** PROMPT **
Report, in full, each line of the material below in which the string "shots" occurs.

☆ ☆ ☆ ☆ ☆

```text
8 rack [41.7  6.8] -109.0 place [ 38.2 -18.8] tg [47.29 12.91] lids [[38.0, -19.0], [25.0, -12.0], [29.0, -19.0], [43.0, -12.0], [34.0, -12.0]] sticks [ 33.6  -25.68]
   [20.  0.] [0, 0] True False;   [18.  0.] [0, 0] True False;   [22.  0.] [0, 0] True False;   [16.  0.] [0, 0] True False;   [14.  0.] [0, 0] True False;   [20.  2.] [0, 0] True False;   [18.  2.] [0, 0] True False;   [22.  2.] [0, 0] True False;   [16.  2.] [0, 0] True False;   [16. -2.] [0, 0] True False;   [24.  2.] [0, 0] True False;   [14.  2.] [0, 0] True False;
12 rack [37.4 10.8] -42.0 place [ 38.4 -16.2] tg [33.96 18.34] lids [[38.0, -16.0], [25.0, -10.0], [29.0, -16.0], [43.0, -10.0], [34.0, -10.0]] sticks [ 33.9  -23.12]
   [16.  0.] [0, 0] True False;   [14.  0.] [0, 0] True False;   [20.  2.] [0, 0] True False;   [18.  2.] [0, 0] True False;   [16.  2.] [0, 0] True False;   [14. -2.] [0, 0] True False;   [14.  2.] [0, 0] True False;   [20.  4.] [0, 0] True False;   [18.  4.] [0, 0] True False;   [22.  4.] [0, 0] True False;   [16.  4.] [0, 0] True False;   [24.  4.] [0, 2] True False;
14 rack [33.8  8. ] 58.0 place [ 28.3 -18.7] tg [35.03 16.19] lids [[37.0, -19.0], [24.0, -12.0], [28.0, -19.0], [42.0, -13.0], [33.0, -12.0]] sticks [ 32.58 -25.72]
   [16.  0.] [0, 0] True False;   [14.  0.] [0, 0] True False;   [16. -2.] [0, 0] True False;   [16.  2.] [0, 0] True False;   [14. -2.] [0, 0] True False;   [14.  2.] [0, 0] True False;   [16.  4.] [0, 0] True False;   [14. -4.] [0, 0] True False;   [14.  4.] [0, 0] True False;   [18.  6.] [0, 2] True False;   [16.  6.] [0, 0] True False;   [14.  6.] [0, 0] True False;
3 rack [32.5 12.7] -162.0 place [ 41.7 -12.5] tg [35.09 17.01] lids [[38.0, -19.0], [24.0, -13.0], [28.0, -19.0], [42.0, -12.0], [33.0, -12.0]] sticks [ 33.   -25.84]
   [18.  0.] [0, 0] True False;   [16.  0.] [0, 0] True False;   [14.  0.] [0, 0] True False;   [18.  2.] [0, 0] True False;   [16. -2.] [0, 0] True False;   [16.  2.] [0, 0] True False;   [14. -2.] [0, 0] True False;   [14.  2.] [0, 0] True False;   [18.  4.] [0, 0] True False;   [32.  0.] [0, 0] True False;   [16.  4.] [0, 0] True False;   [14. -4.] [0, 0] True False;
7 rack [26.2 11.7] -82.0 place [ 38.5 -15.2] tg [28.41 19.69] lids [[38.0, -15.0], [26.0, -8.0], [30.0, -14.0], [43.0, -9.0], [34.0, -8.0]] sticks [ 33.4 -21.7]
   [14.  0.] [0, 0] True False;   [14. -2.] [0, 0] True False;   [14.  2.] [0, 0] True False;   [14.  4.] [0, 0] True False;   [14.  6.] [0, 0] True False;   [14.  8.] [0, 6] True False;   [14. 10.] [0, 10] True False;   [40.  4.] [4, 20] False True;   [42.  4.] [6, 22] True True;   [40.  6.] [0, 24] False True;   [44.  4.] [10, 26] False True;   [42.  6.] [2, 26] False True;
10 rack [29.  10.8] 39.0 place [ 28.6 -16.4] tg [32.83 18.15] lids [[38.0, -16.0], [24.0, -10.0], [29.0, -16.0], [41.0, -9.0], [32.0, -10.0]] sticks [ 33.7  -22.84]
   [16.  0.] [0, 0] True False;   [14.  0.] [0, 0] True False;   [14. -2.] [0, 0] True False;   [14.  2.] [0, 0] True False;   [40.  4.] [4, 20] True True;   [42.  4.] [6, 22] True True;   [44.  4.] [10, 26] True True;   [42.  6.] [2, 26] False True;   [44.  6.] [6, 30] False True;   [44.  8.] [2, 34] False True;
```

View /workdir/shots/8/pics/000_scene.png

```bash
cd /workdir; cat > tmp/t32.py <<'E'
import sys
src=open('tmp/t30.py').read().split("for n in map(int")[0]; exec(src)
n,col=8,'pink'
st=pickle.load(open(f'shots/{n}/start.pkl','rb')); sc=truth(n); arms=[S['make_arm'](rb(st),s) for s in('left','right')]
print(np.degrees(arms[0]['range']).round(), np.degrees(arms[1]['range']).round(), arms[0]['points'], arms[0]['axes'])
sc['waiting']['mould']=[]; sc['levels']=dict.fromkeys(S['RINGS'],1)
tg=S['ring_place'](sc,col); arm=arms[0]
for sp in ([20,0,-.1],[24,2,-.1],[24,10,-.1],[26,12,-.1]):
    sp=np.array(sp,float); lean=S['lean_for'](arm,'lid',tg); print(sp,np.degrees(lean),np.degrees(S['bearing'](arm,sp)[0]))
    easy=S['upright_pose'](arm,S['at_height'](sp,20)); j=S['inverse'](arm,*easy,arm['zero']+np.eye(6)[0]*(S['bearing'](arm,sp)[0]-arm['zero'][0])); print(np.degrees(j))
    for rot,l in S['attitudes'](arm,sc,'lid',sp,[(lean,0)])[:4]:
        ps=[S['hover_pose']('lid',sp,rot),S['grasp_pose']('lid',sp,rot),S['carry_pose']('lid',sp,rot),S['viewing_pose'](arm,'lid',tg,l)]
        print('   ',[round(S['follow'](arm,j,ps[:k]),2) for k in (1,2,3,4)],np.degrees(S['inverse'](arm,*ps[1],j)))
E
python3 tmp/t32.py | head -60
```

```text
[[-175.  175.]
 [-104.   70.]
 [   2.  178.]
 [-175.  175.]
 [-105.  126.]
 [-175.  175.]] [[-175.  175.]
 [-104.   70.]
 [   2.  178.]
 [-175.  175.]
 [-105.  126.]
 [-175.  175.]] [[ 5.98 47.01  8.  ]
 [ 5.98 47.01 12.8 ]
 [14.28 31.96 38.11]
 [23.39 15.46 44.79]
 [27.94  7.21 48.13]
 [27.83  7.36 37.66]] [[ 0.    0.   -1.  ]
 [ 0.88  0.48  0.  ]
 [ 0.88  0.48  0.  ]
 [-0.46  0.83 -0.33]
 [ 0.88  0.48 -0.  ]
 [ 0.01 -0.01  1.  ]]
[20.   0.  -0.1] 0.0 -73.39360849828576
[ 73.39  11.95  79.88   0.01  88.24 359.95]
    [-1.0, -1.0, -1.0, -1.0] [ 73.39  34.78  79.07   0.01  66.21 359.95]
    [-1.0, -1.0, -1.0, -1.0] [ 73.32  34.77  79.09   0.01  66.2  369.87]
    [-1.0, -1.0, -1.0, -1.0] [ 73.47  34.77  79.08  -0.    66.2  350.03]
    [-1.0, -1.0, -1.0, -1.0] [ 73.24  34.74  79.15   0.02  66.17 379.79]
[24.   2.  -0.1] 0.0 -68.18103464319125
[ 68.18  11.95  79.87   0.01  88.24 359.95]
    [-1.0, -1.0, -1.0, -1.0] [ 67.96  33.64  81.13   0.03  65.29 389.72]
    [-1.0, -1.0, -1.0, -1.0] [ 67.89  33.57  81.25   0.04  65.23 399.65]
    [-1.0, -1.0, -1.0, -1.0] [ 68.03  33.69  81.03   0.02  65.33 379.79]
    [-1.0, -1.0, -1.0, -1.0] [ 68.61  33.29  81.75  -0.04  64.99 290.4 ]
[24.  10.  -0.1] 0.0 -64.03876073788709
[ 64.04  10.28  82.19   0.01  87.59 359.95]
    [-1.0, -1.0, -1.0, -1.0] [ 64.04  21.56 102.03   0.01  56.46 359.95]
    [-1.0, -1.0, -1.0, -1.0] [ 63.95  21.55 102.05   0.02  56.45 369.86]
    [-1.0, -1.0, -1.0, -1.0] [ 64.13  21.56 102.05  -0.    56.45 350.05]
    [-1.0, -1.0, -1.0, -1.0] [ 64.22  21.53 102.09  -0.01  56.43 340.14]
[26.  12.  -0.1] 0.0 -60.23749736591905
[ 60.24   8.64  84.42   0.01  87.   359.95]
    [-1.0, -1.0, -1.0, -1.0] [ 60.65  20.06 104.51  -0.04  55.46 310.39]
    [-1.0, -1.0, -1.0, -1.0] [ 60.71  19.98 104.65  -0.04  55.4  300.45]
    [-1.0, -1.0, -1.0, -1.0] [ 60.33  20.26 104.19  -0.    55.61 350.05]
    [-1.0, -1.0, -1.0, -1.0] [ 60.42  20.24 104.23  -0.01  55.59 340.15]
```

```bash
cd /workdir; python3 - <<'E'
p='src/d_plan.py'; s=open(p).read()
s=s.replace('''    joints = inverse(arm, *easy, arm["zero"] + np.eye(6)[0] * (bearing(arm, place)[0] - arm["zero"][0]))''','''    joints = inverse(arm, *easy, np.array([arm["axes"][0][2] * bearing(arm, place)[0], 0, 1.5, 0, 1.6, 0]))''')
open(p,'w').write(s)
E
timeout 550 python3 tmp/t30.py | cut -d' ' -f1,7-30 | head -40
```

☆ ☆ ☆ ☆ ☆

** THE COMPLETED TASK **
View /workdir/shots/8/pics/000_scene.png
st=pickle.load(open(f'shots/{n}/start.pkl','rb')); sc=truth(n); arms=[S['make_arm'](rb(st),s) for s in('left','right')]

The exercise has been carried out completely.